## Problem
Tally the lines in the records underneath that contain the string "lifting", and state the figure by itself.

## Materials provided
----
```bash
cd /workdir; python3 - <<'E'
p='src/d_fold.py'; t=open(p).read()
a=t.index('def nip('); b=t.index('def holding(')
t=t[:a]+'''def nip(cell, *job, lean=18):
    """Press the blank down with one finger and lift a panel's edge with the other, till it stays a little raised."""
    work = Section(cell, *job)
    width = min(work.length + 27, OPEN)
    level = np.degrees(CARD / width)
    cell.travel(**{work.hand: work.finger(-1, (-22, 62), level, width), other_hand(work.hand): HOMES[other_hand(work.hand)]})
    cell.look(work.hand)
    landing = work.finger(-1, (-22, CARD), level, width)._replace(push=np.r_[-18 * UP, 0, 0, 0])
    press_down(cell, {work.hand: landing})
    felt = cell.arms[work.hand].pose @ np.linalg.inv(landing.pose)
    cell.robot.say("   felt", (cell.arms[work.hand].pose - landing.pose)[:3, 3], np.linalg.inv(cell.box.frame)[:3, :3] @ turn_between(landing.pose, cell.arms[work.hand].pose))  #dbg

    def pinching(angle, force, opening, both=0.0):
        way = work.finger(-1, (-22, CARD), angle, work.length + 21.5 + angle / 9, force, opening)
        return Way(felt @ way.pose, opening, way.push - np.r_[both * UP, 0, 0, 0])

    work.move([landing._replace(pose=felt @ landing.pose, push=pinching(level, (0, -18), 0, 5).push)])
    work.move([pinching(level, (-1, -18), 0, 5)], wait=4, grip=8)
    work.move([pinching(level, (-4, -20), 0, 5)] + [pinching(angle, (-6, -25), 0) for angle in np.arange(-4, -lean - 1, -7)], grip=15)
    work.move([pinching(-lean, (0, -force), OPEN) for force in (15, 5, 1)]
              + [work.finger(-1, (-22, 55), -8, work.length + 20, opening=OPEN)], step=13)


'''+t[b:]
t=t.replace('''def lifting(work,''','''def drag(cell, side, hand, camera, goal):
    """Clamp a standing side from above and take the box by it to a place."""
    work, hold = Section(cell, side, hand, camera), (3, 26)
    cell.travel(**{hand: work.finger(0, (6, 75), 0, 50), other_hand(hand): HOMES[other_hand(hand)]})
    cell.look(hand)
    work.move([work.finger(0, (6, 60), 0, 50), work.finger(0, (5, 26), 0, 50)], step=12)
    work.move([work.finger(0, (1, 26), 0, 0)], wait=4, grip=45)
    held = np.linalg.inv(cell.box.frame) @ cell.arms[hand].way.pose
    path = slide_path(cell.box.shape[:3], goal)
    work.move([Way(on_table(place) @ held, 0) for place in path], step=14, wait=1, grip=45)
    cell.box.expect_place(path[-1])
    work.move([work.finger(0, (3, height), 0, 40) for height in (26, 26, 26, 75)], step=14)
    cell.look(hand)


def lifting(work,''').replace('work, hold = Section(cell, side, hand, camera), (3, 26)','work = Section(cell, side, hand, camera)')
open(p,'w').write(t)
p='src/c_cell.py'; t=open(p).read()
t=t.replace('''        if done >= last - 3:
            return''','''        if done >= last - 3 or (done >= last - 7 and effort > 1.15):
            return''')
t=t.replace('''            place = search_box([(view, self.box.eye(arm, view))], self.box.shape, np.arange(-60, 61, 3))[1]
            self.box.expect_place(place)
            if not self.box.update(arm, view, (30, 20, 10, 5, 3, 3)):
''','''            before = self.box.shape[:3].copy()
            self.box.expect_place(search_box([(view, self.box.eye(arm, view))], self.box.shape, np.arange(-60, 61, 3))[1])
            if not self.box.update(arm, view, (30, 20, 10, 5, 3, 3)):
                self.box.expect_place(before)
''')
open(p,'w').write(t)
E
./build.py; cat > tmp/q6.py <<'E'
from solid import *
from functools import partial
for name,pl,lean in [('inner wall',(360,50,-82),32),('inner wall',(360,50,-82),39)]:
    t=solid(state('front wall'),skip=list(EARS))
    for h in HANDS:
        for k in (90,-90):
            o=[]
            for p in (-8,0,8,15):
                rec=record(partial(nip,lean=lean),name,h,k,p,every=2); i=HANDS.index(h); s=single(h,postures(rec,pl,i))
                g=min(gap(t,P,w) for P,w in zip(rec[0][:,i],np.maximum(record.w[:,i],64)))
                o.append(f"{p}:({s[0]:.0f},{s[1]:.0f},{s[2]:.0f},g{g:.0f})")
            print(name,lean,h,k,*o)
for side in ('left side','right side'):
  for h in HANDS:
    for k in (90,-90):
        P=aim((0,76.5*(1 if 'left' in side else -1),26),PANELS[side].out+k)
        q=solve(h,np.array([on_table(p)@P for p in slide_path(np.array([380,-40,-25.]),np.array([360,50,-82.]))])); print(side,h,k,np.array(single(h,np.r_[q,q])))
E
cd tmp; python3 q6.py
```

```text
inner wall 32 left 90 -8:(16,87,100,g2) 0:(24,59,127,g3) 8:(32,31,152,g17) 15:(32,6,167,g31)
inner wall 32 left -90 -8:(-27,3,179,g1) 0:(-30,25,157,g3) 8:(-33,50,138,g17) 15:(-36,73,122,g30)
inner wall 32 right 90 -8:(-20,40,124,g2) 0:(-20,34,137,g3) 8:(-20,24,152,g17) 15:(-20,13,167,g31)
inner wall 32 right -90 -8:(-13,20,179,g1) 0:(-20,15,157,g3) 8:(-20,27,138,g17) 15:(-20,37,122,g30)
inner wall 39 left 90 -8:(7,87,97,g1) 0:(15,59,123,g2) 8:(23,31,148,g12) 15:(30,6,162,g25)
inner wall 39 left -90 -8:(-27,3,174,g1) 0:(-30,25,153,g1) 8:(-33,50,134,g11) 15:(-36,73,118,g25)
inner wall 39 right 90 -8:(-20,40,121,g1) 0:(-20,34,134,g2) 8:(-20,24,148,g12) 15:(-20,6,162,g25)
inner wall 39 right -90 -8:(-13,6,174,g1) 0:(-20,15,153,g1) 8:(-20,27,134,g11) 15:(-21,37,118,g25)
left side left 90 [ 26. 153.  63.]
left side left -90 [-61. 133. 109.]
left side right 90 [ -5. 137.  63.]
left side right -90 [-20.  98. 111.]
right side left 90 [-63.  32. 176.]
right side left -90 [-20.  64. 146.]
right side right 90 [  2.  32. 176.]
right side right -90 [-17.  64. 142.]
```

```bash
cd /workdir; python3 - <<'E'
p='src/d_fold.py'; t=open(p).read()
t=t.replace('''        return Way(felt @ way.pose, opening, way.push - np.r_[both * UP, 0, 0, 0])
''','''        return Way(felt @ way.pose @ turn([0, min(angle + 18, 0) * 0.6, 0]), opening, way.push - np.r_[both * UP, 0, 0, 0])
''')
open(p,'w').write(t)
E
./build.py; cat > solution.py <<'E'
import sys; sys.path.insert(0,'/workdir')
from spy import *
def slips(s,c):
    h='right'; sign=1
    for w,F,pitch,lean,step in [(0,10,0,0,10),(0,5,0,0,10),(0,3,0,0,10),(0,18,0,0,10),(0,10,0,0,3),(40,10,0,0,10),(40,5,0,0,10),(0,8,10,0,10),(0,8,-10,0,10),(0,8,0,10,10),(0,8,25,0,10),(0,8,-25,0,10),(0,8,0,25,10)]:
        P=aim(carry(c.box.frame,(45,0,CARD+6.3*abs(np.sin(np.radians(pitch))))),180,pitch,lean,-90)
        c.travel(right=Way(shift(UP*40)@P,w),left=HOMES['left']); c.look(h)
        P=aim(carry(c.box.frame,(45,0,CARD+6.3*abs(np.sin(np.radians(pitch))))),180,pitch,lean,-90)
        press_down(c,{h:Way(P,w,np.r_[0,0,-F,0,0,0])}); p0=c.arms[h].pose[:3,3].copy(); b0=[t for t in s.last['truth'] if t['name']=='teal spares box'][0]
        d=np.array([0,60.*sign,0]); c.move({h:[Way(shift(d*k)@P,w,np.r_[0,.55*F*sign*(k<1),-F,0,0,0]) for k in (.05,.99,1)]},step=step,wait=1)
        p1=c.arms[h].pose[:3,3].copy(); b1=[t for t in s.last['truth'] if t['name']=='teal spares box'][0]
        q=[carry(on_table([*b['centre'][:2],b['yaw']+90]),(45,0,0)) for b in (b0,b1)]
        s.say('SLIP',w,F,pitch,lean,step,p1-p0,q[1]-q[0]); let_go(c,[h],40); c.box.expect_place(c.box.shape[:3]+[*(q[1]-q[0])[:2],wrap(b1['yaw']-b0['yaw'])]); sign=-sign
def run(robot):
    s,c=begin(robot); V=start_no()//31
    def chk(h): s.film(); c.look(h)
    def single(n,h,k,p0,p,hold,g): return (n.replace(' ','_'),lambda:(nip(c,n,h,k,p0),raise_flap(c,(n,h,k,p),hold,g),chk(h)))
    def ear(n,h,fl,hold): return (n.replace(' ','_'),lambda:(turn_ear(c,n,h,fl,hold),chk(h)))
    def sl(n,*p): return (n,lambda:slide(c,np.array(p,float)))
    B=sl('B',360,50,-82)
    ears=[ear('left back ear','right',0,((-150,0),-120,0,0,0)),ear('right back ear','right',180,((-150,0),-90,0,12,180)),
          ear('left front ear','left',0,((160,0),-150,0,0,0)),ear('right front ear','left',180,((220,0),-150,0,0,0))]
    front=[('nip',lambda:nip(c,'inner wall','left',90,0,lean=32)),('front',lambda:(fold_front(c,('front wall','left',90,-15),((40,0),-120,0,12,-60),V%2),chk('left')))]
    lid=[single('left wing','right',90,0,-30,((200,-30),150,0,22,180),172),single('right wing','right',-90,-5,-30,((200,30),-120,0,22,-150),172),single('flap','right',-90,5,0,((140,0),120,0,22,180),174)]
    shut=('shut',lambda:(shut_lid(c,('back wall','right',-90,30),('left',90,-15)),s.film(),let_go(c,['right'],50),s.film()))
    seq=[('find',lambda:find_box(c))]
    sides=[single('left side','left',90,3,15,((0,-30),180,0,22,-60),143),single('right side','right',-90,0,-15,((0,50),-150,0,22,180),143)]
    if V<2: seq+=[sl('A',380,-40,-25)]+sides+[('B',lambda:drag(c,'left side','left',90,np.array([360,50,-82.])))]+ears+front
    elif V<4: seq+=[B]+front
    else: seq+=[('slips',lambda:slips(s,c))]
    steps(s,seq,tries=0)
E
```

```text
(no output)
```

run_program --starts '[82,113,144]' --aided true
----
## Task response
2